El diablo te lleva a casa, de Gabino Iglesias

Después de que diagnostiquen de leucemia a su hija pequeña, y ahogado por las facturas médicas, Mario acepta un trabajo como sicario y descubre que posee un gusto oculto por la violencia. Con este argumento, Gabino Iglesias mereció el Premio Bram Stoker en 2022.

En Zenda ofrecemos las primeras páginas de El diablo te lleva a casa (La Biblioteca de Carfax), de Gabino Iglesias.

***

Capítulo uno

Leucemia. Es lo que dijo la doctora. Era joven, blanca y guapa. El pelo castaño le caía por encima del ojo izquierdo, como una cortina. Nos hablaba con suavidad, empleaba el mismo tono que la mayoría de la gente usa para explicarle las cosas a un niño, sobre todo cuando piensa que el crío es idiota. Abría la boca lo justo para que las palabras fluyeran. Dijo que nuestra hija de cuatro años tenía cáncer en las células de la sangre. Nuestra Anita, que esperaba en la otra sala, jugando con unas piezas de Lego y aún la arropaba la inocencia. Leucemia linfoide aguda. Dijo aquellas extrañas palabras con una voz que era, a la vez, imposiblemente cortante y aterciopelada. Su suave forma de hablar tampoco ayudaba. Puedes envolver con flores una escopeta, pero el disparo no se vuelve menos mortífero por ello.

La doctora joven, blanca y guapa nos dijo que era demasiado pronto para saberlo con seguridad, pero había muchas probabilidades de que Anita se pusiese bien. «Bien», esa fue la palabra que usó. A veces, cuatro letras son un mundo. De inmediato, añadió que no podía prometernos nada. A la gente le da miedo ser la esperanza de los demás. La entendía, pero yo deseaba que fuese nuestra esperanza.

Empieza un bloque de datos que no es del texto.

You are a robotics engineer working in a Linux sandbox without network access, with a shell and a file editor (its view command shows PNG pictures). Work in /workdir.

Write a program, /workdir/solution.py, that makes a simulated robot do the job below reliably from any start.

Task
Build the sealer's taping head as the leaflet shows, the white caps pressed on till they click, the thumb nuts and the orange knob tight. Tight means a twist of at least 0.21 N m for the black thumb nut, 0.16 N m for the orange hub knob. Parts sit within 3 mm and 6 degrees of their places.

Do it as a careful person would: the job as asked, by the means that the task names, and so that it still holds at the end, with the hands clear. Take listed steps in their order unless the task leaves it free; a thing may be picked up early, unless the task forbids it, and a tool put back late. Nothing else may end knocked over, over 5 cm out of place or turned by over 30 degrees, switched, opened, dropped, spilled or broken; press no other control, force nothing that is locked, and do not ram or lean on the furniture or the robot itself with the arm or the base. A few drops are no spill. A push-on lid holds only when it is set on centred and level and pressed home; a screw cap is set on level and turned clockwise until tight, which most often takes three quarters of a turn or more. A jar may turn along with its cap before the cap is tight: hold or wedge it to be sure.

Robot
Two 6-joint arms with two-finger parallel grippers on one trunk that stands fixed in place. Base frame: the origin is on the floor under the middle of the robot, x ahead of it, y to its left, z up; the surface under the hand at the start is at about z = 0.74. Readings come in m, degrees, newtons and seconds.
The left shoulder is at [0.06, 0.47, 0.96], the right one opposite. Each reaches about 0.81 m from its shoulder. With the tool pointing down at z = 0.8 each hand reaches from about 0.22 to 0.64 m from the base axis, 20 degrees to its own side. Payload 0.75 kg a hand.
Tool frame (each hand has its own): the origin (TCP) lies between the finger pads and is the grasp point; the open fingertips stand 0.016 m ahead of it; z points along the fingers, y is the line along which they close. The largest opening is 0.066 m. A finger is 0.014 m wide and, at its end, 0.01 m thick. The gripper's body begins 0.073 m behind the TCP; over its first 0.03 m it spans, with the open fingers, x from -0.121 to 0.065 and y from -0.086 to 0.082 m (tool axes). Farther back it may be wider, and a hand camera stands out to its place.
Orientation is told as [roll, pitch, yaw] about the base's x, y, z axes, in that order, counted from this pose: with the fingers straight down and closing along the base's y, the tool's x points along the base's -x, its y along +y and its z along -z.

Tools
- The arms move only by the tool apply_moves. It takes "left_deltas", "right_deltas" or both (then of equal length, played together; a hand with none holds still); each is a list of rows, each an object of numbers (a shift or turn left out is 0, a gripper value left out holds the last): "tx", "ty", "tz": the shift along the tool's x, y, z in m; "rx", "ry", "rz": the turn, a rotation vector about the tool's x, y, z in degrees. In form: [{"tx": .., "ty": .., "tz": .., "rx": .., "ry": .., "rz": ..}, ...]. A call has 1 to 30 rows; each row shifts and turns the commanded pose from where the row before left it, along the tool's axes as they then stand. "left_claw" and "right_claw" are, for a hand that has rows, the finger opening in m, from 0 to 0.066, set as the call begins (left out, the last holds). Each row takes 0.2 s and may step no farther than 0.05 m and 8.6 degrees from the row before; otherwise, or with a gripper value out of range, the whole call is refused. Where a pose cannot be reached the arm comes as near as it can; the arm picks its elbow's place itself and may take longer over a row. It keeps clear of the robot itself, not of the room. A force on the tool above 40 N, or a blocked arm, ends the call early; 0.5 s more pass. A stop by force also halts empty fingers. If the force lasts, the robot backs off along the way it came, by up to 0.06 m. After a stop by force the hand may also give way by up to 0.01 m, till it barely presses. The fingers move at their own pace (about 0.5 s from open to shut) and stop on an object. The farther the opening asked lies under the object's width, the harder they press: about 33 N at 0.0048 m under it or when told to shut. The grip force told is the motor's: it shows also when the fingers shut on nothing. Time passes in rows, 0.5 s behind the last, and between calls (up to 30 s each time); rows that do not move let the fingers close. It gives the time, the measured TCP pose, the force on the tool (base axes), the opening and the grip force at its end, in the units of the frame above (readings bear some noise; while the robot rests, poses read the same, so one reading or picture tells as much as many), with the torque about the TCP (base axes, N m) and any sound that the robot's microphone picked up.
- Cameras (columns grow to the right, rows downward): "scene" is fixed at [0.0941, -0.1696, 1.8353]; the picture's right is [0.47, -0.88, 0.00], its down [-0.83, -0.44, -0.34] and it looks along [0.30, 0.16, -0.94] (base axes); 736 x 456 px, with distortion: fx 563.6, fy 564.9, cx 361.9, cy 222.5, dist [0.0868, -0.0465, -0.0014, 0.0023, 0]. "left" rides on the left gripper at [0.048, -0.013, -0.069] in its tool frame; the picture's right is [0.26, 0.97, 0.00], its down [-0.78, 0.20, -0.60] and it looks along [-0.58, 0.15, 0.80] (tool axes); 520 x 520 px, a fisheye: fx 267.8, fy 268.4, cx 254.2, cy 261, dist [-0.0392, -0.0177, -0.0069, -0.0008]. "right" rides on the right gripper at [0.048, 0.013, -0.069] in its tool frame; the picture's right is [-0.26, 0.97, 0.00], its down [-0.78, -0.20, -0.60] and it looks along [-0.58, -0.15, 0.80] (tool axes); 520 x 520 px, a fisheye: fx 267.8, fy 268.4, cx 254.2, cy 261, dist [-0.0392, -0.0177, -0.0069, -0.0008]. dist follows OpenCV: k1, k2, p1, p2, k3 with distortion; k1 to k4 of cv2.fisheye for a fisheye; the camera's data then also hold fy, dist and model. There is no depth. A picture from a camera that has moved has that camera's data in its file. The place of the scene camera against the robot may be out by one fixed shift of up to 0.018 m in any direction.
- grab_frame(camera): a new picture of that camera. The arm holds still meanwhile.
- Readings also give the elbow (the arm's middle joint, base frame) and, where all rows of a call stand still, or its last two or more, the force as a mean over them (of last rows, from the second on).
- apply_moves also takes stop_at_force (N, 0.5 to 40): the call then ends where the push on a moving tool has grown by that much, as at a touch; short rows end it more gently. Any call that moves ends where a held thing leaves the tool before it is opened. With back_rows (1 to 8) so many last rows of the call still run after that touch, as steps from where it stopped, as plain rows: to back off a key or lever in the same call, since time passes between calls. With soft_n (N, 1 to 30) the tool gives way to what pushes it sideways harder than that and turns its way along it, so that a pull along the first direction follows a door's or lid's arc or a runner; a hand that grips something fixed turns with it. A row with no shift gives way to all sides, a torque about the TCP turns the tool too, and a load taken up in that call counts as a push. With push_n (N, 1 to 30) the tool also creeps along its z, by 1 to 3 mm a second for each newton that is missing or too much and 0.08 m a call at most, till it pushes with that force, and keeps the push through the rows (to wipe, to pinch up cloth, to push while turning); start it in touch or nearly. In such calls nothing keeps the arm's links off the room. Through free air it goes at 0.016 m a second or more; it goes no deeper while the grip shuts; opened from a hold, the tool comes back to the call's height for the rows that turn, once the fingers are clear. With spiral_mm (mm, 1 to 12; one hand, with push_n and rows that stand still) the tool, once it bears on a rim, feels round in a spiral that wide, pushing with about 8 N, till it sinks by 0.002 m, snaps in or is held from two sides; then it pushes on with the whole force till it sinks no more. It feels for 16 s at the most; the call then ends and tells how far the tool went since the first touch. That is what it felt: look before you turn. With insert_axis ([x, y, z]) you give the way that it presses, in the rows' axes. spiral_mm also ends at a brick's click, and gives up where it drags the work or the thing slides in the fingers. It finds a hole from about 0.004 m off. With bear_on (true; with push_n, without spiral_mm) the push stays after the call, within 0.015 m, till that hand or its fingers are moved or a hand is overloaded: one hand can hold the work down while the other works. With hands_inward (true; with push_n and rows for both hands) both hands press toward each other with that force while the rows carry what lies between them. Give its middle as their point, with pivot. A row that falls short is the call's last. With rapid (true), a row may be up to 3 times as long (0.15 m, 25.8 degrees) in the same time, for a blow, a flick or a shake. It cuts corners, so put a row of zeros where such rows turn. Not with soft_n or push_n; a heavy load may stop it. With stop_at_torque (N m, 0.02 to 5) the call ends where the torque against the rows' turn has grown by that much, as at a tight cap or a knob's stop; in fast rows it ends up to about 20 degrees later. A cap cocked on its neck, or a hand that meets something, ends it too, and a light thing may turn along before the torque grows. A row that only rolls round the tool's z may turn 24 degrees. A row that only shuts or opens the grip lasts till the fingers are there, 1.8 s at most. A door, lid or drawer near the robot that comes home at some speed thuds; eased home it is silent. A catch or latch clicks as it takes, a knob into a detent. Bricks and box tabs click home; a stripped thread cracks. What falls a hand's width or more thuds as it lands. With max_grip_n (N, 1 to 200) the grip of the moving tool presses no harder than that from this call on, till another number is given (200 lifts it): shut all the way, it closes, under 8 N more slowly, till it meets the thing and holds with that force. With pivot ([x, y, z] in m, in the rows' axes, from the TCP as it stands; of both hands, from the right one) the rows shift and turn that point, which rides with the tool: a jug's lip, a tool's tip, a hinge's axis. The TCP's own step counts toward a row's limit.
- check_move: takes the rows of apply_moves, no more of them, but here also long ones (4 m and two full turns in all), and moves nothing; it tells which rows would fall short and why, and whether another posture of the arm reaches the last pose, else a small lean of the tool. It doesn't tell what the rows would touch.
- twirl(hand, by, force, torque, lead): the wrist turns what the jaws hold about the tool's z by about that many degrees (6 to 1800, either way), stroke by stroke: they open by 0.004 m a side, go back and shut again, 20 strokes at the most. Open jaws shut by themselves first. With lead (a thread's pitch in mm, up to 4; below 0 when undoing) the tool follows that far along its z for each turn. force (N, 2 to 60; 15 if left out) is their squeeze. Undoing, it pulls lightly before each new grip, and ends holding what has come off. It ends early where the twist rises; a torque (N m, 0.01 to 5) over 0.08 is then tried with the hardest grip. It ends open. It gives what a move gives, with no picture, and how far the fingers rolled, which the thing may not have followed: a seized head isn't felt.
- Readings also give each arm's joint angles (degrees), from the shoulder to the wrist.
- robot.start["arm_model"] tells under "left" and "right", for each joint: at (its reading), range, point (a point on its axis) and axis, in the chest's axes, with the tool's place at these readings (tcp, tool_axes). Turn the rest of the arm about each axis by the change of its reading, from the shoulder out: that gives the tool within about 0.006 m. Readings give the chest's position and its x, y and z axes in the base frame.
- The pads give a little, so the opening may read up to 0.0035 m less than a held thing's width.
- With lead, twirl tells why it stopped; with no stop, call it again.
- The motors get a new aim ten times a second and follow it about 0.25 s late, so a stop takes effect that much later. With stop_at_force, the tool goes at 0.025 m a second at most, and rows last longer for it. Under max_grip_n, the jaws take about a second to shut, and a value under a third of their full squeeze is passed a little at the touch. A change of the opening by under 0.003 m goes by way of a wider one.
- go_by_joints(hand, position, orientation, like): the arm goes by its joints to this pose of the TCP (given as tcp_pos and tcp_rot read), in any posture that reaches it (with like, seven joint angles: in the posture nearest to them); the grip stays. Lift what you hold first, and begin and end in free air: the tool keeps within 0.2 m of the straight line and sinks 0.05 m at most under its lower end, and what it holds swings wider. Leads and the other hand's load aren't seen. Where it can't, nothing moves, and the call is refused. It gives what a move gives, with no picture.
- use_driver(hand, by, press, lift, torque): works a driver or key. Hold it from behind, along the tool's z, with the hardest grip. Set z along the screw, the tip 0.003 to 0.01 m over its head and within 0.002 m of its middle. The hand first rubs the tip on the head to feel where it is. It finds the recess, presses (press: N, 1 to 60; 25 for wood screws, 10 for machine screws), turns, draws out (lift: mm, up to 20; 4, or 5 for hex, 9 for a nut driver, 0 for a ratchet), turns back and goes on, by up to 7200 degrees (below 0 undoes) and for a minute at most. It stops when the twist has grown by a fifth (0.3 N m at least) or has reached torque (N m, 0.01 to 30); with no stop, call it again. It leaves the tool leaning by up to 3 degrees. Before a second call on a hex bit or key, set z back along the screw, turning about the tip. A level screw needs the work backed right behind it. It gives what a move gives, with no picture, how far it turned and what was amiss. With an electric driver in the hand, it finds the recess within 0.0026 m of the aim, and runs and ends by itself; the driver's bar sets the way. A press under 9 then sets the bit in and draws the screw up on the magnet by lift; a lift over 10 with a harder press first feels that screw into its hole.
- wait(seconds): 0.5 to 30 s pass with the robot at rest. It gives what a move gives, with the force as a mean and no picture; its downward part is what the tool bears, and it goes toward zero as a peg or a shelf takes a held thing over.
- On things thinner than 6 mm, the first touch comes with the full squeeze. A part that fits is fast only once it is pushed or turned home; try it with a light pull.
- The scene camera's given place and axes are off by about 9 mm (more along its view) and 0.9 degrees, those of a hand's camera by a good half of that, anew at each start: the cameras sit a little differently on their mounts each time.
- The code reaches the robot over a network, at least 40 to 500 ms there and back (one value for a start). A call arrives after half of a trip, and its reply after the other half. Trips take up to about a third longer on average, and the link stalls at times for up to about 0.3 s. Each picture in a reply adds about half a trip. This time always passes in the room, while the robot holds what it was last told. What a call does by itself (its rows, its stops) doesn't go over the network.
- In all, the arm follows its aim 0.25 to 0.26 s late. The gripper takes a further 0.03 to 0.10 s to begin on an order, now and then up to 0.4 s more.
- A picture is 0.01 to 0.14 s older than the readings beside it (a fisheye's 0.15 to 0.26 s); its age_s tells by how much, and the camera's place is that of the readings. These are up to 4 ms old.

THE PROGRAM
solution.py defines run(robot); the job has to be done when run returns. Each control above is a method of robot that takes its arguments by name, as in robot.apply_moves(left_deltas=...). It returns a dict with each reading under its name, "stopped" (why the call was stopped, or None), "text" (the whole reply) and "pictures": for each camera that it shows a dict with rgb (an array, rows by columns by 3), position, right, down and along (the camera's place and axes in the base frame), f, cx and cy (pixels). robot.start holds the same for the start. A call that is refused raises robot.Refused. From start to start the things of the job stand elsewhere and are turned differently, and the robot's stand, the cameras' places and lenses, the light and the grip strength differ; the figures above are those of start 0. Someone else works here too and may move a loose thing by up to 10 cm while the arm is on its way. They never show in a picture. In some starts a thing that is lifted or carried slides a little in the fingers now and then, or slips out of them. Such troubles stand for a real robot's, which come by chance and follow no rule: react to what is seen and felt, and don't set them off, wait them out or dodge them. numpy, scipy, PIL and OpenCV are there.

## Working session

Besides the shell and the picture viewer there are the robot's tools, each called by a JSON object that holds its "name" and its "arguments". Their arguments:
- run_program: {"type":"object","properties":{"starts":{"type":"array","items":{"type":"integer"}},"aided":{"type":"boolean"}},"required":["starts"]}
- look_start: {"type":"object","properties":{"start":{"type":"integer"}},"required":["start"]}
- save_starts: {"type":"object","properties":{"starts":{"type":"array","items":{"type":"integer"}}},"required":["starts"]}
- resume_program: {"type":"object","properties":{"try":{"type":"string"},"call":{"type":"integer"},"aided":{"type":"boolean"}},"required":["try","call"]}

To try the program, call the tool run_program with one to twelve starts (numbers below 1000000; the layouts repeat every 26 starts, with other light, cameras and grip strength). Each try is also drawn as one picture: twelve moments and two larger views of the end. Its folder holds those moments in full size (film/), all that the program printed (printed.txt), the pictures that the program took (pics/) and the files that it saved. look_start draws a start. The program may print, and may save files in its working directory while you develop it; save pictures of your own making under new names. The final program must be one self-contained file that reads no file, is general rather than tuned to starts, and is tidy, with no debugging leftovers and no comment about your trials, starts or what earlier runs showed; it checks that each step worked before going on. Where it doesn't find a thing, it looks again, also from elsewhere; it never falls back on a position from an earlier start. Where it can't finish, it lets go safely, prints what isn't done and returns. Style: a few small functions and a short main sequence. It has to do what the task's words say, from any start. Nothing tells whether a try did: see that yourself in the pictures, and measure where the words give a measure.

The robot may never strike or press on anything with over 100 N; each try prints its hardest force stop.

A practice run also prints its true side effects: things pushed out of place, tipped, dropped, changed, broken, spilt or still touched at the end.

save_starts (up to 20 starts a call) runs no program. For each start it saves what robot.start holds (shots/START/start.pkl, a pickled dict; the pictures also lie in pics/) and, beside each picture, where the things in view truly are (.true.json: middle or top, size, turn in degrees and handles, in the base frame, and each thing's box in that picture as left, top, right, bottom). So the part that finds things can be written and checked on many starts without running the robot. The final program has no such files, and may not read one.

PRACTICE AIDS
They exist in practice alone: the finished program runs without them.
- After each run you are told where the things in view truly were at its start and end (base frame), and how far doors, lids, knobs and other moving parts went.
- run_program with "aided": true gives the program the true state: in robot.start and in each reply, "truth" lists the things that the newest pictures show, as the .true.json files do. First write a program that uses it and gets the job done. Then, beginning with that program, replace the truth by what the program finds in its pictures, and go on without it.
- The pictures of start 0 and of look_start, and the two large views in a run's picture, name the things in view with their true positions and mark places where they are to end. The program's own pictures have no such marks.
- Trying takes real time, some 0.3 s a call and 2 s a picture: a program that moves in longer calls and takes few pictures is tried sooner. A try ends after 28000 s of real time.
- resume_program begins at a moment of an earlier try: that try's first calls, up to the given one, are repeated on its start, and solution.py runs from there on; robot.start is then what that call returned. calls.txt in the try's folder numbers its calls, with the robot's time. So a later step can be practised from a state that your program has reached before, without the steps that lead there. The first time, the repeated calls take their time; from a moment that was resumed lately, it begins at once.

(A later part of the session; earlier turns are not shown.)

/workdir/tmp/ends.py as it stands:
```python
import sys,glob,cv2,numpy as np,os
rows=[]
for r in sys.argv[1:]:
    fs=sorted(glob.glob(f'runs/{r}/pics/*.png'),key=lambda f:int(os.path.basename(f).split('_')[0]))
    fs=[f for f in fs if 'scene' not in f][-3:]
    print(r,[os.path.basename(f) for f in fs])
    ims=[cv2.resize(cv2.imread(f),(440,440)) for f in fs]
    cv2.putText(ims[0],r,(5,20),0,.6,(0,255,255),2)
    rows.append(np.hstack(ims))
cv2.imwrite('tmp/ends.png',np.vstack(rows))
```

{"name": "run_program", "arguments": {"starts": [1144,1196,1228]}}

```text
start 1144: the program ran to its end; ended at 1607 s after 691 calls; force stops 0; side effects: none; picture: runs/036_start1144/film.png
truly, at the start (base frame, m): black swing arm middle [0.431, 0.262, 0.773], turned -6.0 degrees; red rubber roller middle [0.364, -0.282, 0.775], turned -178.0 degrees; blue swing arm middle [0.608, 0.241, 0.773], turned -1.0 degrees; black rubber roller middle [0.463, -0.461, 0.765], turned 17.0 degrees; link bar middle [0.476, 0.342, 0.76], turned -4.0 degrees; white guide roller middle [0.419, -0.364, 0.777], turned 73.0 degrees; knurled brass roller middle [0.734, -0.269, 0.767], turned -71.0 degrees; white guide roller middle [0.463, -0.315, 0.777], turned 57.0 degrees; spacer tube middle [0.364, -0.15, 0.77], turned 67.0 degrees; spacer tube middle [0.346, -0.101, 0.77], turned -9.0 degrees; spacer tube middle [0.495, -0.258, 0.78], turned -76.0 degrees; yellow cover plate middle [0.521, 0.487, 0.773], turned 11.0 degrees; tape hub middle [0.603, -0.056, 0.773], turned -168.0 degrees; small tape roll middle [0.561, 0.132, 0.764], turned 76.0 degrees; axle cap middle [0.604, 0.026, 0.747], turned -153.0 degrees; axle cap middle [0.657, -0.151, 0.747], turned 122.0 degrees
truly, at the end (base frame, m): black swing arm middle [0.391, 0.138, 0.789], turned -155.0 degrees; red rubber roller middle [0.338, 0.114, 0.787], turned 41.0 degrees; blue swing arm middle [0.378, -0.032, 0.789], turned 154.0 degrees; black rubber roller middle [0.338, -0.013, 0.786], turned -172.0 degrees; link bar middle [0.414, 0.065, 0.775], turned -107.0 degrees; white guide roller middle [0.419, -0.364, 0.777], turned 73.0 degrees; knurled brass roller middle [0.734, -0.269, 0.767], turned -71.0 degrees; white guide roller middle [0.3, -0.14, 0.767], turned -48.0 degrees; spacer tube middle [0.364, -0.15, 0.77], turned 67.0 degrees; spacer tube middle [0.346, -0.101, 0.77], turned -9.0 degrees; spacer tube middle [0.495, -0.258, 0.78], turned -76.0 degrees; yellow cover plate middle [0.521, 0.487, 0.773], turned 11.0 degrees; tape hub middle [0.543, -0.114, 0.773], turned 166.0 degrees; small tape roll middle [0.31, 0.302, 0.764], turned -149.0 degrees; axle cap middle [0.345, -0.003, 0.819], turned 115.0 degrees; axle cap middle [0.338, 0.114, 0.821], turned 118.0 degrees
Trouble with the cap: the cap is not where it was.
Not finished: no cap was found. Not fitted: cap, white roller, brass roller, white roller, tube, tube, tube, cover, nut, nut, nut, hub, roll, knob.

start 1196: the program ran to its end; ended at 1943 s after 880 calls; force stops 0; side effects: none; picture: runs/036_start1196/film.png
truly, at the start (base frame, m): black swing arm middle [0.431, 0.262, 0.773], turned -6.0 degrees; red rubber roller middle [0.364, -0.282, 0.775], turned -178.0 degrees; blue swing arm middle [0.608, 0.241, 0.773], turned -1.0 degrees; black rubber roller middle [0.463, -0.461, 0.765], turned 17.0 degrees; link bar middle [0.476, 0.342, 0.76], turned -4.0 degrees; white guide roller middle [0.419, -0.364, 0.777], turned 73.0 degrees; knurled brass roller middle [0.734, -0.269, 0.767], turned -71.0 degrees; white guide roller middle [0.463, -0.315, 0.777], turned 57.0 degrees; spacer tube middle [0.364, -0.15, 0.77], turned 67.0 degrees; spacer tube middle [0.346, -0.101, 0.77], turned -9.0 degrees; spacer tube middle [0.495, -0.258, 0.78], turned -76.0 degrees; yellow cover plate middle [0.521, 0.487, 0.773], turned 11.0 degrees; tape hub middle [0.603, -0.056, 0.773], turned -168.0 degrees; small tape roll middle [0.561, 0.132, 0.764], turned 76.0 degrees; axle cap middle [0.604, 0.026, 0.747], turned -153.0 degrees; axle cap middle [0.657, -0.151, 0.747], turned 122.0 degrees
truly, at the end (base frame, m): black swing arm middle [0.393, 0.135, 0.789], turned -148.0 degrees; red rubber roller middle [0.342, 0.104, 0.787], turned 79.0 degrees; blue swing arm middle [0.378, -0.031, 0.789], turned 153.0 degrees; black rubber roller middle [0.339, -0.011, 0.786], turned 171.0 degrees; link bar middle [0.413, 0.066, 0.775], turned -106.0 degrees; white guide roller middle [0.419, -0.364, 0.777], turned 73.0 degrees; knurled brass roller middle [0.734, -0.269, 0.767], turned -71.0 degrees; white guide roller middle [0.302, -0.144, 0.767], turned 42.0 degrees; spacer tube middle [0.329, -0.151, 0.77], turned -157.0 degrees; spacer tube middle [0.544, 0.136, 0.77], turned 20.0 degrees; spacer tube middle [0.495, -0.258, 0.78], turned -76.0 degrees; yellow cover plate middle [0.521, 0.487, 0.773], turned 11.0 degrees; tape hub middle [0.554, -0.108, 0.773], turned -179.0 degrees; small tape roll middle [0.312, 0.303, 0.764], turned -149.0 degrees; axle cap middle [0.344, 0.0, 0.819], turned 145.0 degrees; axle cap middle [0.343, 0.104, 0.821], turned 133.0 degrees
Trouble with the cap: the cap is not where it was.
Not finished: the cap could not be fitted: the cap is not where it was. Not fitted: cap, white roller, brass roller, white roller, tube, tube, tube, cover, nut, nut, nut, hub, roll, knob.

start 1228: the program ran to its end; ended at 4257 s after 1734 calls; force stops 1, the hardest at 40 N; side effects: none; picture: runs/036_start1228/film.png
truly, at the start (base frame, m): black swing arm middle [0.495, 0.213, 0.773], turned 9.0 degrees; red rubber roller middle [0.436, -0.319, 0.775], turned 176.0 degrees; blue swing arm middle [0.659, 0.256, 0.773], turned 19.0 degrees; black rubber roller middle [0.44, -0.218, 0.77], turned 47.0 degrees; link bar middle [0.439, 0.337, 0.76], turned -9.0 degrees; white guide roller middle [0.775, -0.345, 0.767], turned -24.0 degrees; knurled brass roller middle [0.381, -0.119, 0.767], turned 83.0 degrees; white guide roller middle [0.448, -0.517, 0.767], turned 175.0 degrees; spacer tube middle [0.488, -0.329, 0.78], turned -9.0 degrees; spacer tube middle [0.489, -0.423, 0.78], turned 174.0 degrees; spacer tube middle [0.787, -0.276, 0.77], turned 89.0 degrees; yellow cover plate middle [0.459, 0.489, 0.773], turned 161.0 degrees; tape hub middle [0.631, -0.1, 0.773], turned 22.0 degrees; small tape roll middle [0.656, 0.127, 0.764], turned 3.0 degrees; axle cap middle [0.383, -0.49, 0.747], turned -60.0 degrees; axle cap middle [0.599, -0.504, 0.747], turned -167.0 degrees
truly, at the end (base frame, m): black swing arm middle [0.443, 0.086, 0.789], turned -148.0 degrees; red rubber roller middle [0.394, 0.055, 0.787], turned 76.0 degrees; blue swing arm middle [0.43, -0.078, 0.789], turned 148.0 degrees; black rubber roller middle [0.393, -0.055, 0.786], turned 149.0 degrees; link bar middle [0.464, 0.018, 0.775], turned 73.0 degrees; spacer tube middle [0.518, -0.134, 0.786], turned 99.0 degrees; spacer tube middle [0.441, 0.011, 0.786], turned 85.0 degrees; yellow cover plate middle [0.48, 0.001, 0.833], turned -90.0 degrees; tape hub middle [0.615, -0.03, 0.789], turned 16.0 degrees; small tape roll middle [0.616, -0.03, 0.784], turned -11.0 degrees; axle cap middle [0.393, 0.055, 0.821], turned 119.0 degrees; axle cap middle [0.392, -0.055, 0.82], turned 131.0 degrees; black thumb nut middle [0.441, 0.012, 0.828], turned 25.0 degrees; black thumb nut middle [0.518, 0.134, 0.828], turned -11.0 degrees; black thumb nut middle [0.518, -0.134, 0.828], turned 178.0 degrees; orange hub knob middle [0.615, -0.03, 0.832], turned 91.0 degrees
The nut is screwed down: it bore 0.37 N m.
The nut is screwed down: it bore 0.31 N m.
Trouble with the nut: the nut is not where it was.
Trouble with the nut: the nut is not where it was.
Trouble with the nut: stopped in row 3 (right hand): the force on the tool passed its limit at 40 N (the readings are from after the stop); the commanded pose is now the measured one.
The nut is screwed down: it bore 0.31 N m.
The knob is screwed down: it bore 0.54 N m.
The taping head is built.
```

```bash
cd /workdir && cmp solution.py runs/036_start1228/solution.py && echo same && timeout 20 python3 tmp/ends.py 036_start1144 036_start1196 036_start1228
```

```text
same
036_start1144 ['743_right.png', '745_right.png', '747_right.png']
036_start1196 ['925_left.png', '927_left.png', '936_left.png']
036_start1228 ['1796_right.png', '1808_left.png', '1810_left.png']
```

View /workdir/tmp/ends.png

Ella nos dio un momento para procesar lo que había dicho. El silencio nunca es más frío y estéril que en los hospitales. Mi mujer, Melisa, y yo respiramos en ese silencio y esperamos. No nos miramos, pero sentí cómo nos invadía el pánico que emanaba de mi mujer como si fuera radiactiva. Quería abrazar a Melisa, reconfortarla y decirle que todo iba a salir bien, pero me daba miedo hacer un movimiento brusco. Con delicadeza, puse una mano encima de las suyas, aunque se apartó, con rapidez y con violencia, como una puñalada invisible; así que me limité a clavar la mirada en la bata blanca de la doctora. Bordado en azul, justo encima del bolsillo, se leía «Dra. Flynn».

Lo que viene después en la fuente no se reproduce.